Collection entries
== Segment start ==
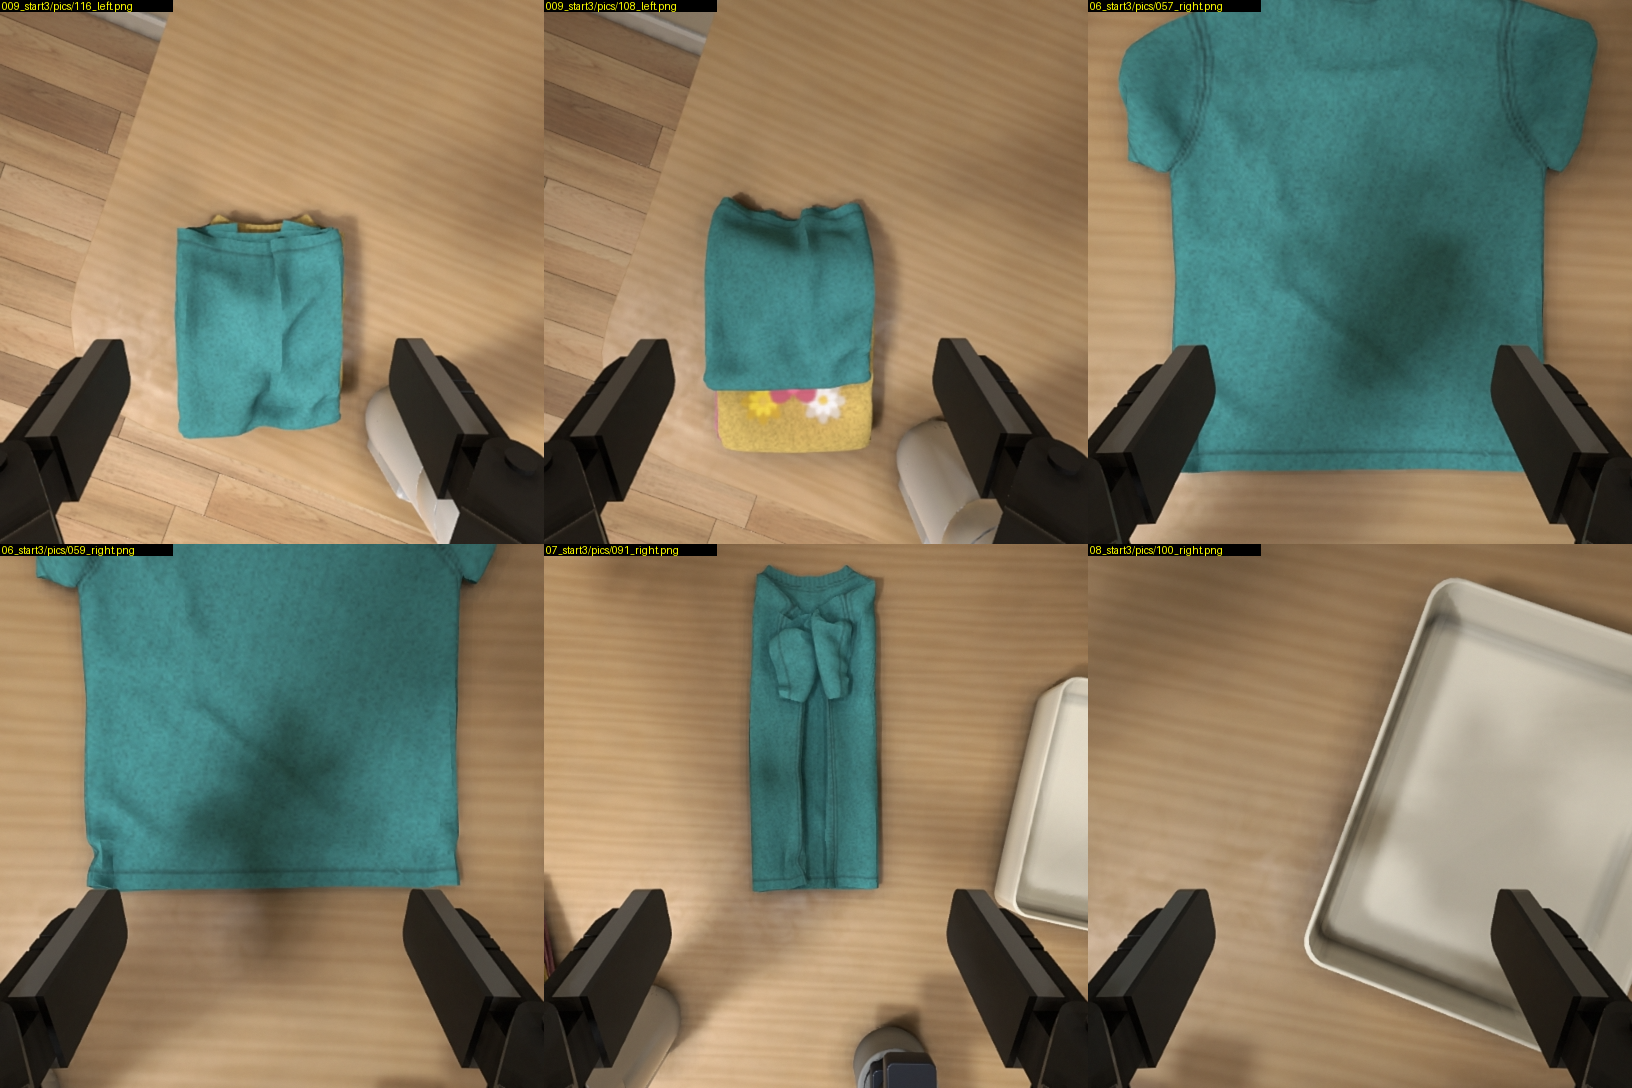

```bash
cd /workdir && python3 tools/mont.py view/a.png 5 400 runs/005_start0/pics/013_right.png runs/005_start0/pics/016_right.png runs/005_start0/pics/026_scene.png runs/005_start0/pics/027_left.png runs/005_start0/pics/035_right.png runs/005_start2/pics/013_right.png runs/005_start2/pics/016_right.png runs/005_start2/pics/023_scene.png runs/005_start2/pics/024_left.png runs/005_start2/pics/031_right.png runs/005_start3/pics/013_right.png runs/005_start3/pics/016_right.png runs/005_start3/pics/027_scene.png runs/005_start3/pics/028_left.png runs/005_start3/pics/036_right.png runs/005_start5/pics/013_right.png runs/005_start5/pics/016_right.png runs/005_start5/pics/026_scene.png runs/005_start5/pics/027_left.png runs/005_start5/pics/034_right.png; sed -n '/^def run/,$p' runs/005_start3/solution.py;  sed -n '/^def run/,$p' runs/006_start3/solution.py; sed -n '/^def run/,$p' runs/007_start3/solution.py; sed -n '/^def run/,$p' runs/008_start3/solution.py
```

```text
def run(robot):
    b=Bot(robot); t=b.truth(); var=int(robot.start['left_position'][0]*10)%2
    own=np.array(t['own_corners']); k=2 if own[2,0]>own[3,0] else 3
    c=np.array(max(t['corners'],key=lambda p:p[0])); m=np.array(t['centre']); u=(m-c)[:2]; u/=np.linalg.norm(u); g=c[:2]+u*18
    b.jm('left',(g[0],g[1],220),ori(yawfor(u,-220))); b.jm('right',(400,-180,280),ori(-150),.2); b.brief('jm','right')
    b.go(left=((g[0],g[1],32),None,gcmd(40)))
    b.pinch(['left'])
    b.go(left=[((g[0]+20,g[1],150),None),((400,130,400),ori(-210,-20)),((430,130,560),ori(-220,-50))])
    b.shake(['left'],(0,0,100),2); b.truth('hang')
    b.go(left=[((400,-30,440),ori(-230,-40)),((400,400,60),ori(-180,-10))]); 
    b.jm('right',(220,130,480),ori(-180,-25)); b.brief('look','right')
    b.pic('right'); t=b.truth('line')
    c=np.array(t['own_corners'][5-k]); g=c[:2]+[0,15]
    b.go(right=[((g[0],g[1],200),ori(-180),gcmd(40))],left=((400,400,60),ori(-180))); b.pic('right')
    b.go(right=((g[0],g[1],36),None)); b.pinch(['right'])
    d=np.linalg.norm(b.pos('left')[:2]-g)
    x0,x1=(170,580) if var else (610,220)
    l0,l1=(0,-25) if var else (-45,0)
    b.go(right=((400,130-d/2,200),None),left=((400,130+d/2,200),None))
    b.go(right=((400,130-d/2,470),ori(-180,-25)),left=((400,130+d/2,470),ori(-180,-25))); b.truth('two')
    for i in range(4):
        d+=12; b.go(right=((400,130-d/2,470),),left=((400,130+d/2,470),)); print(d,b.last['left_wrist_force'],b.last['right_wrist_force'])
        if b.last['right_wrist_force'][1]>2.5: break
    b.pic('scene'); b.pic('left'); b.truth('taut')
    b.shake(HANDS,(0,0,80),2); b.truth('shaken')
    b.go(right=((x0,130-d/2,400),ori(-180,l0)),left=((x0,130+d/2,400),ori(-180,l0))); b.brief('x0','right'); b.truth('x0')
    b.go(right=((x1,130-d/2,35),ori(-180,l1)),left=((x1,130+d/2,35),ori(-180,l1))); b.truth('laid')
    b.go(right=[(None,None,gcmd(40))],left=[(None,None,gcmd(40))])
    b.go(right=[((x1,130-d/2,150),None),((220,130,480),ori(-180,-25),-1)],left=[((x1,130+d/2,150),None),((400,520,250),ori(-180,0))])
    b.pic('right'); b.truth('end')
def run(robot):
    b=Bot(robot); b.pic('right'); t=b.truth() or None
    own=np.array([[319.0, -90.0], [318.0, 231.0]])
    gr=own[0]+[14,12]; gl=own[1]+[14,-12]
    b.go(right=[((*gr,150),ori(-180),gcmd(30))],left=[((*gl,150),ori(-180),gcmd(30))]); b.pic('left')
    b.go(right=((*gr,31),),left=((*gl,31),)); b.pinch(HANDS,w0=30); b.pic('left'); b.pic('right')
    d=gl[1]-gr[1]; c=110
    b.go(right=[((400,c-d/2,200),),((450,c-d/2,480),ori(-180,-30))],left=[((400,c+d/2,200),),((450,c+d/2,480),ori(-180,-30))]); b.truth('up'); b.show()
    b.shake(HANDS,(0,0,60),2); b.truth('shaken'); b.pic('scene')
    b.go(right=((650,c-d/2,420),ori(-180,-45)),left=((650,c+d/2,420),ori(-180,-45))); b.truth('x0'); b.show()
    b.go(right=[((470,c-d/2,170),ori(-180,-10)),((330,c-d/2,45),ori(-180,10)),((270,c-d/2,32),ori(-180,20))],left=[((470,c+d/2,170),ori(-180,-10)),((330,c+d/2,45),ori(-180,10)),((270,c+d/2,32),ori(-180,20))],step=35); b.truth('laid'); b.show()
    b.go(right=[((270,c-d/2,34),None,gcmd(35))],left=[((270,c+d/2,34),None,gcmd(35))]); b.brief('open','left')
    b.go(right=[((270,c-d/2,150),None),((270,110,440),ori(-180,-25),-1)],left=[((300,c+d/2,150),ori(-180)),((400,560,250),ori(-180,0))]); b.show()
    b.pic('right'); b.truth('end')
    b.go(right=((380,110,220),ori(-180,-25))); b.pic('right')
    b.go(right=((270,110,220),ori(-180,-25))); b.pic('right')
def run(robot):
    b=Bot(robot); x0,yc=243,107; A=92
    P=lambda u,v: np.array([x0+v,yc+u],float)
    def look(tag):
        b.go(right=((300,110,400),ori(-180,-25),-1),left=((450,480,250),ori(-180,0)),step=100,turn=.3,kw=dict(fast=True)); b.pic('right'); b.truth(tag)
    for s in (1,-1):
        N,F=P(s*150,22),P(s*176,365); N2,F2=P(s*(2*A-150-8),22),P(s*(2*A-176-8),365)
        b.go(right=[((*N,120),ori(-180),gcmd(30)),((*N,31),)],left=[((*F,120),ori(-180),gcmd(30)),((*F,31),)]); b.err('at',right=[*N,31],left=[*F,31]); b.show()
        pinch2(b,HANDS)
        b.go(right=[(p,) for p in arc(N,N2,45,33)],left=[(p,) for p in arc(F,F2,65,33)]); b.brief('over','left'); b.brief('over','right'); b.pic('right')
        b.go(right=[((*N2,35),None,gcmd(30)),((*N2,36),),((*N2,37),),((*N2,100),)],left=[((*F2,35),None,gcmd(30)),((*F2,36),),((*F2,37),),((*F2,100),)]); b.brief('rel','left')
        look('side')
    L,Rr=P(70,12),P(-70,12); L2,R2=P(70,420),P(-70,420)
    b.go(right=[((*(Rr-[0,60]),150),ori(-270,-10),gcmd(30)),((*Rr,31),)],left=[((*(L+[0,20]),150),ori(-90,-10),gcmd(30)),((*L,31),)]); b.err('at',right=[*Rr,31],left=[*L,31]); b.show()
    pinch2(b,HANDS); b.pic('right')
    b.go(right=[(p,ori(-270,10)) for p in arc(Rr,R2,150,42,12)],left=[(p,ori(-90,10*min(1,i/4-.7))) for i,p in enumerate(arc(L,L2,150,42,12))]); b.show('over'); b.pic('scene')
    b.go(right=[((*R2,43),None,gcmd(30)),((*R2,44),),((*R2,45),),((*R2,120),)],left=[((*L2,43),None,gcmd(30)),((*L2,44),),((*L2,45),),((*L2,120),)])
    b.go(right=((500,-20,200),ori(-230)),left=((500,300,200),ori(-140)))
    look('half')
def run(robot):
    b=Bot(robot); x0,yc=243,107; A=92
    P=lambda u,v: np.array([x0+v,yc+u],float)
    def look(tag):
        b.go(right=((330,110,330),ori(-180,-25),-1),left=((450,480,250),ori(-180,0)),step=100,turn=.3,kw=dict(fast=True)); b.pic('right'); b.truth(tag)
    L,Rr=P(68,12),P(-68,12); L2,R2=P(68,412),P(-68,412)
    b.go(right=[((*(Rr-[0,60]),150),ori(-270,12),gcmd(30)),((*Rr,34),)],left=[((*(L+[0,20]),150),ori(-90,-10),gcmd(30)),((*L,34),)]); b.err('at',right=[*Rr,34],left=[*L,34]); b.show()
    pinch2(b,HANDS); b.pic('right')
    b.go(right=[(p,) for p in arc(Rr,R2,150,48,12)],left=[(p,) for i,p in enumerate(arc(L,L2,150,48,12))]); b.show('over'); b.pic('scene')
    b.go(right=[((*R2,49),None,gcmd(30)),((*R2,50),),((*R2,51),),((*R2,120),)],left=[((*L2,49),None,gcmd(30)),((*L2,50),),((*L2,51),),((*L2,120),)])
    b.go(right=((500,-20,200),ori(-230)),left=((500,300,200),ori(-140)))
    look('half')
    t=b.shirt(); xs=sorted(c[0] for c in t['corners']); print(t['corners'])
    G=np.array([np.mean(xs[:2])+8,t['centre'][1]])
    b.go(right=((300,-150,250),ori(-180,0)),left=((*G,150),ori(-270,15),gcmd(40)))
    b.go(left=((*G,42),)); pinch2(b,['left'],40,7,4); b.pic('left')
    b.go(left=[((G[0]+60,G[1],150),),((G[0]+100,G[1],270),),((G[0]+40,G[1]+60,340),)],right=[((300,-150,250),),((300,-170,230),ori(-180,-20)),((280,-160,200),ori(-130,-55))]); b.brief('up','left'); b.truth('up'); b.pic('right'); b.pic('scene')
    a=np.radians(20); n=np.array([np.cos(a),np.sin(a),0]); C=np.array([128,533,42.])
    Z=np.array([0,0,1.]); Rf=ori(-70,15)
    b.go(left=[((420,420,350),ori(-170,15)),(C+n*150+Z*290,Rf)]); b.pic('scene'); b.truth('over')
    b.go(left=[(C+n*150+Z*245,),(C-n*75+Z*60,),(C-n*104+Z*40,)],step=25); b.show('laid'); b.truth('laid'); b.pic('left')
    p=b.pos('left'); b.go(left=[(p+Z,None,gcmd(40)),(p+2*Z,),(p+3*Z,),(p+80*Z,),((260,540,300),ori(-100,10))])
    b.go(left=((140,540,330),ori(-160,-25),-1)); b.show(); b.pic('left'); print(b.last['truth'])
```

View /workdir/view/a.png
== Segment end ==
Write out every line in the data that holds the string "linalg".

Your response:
    c=np.array(max(t['corners'],key=lambda p:p[0])); m=np.array(t['centre']); u=(m-c)[:2]; u/=np.linalg.norm(u); g=c[:2]+u*18
    d=np.linalg.norm(b.pos('left')[:2]-g)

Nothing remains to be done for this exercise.